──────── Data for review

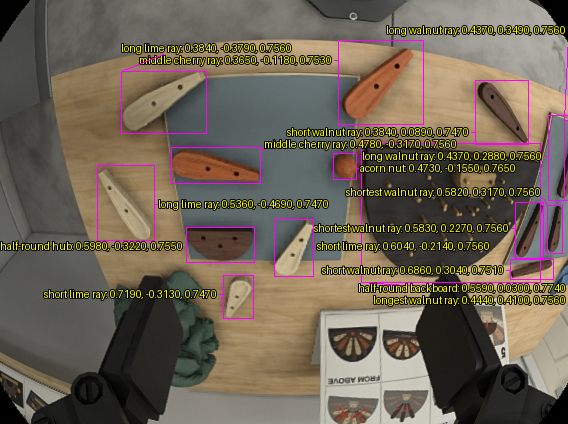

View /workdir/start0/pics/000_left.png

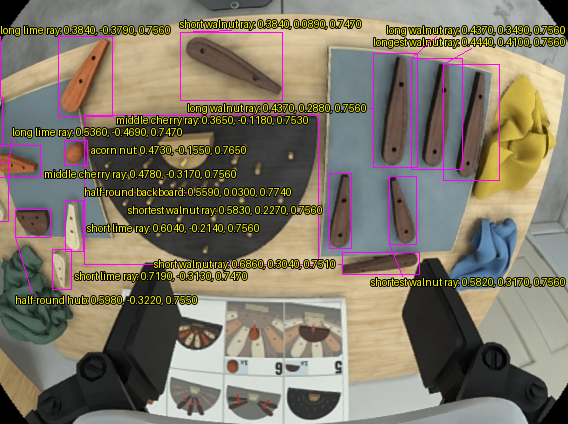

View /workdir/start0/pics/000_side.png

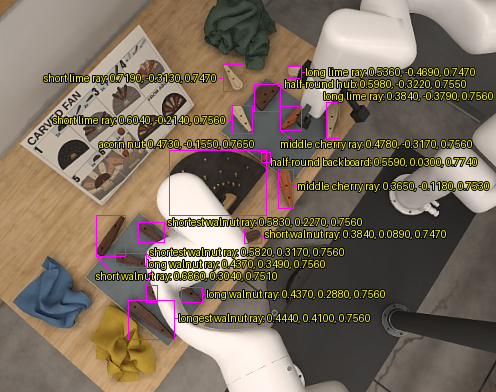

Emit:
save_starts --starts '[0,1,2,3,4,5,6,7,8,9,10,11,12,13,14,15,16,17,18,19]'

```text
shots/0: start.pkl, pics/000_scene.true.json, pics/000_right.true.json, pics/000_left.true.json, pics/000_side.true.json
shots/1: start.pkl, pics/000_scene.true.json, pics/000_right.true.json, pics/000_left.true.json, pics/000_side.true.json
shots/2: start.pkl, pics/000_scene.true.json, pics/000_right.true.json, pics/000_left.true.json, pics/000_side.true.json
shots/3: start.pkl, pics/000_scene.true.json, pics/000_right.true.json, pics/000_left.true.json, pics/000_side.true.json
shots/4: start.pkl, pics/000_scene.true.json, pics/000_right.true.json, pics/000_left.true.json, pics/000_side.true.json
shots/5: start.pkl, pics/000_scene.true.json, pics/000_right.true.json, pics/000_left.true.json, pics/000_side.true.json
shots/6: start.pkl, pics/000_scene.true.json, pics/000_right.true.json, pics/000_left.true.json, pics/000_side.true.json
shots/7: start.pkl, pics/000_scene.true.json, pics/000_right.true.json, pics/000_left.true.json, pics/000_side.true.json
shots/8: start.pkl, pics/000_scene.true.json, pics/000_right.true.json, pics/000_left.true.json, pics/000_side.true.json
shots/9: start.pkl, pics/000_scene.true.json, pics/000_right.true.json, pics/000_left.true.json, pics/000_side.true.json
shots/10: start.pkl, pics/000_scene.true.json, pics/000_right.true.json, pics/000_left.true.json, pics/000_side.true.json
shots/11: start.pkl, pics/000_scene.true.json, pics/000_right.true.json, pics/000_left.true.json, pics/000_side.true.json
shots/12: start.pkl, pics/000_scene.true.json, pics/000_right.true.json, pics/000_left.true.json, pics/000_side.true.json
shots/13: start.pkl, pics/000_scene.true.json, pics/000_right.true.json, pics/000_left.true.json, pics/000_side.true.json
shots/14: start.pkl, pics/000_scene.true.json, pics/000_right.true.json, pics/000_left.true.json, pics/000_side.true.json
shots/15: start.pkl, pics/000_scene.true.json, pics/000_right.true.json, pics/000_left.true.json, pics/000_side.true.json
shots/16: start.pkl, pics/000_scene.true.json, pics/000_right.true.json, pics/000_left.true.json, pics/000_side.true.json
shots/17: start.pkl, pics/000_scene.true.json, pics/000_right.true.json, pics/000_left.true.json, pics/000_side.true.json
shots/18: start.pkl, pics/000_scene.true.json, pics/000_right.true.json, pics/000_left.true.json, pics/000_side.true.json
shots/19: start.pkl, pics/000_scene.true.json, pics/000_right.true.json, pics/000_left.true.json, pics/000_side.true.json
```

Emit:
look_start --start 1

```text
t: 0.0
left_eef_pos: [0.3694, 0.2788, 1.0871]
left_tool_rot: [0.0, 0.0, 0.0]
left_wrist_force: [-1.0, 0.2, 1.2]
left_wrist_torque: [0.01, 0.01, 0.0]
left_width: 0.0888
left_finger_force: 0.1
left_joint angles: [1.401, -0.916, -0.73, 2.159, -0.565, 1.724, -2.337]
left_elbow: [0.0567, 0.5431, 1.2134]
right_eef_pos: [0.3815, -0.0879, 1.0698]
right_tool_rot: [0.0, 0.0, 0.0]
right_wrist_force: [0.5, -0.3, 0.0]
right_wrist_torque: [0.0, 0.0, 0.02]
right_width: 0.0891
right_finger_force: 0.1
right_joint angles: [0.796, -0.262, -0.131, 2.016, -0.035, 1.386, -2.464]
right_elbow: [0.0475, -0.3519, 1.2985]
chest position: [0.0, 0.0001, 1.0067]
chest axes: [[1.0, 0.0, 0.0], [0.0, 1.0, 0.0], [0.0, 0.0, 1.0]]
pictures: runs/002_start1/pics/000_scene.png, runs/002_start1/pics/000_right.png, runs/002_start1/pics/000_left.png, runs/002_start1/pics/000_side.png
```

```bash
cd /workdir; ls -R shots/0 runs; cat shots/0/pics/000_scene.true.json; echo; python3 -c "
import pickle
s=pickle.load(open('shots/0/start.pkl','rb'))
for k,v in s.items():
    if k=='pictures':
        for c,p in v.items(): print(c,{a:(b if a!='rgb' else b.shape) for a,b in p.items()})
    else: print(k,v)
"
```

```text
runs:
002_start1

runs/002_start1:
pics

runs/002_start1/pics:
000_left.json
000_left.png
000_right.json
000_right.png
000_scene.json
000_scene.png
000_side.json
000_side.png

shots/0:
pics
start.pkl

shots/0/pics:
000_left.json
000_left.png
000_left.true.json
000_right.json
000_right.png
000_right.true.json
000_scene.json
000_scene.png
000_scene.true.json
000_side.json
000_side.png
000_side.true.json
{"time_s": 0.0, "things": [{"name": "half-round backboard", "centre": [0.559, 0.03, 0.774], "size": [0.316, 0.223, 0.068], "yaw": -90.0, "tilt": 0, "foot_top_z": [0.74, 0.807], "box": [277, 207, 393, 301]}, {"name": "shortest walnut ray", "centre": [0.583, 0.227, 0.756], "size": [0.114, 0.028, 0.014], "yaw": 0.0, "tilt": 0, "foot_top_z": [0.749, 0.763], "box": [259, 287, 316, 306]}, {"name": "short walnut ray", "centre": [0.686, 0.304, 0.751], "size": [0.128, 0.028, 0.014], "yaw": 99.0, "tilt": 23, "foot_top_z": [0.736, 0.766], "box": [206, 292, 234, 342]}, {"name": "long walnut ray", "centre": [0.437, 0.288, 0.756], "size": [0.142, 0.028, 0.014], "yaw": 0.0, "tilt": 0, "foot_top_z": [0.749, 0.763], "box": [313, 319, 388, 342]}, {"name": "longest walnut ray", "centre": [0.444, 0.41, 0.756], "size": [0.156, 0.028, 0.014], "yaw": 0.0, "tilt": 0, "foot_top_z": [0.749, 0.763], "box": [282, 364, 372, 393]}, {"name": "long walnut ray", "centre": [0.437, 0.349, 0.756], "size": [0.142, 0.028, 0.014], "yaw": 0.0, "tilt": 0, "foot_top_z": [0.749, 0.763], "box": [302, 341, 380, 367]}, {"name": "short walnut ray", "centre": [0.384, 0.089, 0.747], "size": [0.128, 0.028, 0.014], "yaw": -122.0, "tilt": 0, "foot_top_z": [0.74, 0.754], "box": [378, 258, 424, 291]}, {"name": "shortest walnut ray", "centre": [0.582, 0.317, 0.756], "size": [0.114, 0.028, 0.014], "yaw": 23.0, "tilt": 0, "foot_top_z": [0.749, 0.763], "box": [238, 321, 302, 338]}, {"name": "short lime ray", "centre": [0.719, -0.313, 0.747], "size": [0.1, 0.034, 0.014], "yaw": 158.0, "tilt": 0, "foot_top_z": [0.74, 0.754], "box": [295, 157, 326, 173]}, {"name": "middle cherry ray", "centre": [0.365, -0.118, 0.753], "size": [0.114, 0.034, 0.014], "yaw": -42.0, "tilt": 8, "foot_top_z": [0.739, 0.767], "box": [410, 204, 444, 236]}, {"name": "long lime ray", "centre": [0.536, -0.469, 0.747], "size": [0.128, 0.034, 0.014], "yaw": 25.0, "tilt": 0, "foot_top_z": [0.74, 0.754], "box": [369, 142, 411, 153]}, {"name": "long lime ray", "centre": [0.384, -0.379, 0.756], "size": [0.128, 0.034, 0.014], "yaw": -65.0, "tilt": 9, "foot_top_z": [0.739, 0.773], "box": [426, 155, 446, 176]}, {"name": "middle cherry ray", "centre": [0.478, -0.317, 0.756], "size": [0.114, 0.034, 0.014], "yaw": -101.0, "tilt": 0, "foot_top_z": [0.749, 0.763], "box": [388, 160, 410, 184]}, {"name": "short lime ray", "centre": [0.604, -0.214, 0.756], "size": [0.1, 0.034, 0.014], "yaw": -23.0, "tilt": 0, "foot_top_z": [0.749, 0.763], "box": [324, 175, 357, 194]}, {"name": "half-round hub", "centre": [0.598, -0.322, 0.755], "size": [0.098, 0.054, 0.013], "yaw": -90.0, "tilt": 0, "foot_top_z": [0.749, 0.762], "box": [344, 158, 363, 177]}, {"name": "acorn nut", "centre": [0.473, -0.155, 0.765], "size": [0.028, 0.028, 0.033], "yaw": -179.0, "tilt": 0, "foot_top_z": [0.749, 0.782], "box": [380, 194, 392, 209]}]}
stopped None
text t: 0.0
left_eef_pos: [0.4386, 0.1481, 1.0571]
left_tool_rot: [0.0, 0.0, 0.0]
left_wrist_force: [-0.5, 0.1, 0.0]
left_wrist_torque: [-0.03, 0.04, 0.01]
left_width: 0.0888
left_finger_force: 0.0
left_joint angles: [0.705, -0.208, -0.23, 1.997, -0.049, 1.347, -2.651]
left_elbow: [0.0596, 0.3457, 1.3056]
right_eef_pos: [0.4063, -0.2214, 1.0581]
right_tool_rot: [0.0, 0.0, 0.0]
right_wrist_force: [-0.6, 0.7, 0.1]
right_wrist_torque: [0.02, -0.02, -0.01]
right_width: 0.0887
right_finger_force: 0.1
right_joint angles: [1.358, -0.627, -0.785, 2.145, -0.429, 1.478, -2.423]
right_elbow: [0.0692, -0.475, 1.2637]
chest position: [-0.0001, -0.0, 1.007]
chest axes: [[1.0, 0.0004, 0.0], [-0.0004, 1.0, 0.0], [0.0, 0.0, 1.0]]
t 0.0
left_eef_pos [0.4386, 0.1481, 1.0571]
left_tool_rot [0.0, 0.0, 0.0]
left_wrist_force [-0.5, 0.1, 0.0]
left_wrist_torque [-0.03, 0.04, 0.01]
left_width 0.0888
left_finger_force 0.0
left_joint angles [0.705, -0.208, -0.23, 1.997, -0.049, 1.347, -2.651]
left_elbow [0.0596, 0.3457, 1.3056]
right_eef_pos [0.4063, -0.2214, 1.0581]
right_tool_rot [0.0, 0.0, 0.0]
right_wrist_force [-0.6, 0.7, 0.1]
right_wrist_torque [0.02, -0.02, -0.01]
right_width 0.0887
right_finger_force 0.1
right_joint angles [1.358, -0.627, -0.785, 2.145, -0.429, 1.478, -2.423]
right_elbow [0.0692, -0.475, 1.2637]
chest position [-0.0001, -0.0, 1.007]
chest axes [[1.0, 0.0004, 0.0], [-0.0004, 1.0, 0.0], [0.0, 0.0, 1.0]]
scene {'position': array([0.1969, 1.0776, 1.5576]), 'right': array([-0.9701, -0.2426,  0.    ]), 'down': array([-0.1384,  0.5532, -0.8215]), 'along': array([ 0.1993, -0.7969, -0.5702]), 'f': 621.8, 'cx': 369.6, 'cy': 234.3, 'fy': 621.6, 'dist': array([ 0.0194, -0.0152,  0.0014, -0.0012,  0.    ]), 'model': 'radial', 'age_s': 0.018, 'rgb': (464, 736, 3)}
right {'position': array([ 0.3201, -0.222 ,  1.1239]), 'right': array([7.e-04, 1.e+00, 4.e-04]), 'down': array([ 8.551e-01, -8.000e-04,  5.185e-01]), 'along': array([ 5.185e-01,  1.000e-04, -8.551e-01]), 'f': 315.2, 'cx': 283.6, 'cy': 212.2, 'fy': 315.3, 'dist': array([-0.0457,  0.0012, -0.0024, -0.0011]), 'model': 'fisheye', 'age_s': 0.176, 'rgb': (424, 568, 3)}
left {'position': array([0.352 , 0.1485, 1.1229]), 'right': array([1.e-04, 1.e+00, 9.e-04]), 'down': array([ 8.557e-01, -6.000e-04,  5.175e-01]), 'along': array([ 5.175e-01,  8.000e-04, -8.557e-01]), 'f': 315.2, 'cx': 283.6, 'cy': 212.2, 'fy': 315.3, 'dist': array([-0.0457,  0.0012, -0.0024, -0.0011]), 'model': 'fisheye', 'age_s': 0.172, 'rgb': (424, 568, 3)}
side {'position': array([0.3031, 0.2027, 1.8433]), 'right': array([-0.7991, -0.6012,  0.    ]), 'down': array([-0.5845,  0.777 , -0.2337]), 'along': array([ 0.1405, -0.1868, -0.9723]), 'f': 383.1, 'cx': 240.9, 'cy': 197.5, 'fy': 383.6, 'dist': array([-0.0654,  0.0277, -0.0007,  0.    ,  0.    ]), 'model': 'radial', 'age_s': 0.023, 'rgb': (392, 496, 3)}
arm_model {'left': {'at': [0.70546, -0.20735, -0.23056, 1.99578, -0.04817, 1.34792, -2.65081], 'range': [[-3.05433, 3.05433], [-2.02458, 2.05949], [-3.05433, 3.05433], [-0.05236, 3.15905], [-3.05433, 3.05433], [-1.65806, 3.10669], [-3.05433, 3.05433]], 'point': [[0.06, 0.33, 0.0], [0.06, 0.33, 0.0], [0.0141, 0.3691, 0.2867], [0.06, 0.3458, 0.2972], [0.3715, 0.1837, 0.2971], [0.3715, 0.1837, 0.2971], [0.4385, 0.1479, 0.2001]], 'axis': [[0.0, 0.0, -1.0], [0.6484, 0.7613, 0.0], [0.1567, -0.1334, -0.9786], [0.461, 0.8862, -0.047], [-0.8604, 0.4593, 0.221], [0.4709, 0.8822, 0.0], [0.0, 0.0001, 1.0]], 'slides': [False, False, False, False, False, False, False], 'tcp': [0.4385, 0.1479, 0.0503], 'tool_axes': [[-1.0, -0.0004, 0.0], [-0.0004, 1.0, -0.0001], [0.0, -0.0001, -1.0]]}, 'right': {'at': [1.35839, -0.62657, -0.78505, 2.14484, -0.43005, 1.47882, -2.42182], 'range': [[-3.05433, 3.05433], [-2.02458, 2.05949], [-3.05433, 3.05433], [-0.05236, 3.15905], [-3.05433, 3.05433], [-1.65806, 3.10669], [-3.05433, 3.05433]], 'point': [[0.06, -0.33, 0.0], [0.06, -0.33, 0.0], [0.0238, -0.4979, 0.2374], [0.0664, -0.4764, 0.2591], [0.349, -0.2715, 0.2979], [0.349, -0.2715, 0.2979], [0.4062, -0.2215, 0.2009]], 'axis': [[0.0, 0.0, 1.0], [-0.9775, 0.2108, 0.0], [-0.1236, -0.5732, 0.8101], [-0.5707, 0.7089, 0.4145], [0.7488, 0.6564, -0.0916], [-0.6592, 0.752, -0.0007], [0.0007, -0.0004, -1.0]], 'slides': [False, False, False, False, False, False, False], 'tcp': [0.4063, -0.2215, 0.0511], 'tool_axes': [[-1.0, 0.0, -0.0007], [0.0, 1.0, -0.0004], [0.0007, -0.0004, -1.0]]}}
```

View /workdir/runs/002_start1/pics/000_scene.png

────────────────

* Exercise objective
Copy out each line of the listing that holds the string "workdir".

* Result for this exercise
View /workdir/start0/pics/000_left.png
View /workdir/start0/pics/000_side.png
cd /workdir; ls -R shots/0 runs; cat shots/0/pics/000_scene.true.json; echo; python3 -c "
View /workdir/runs/002_start1/pics/000_scene.png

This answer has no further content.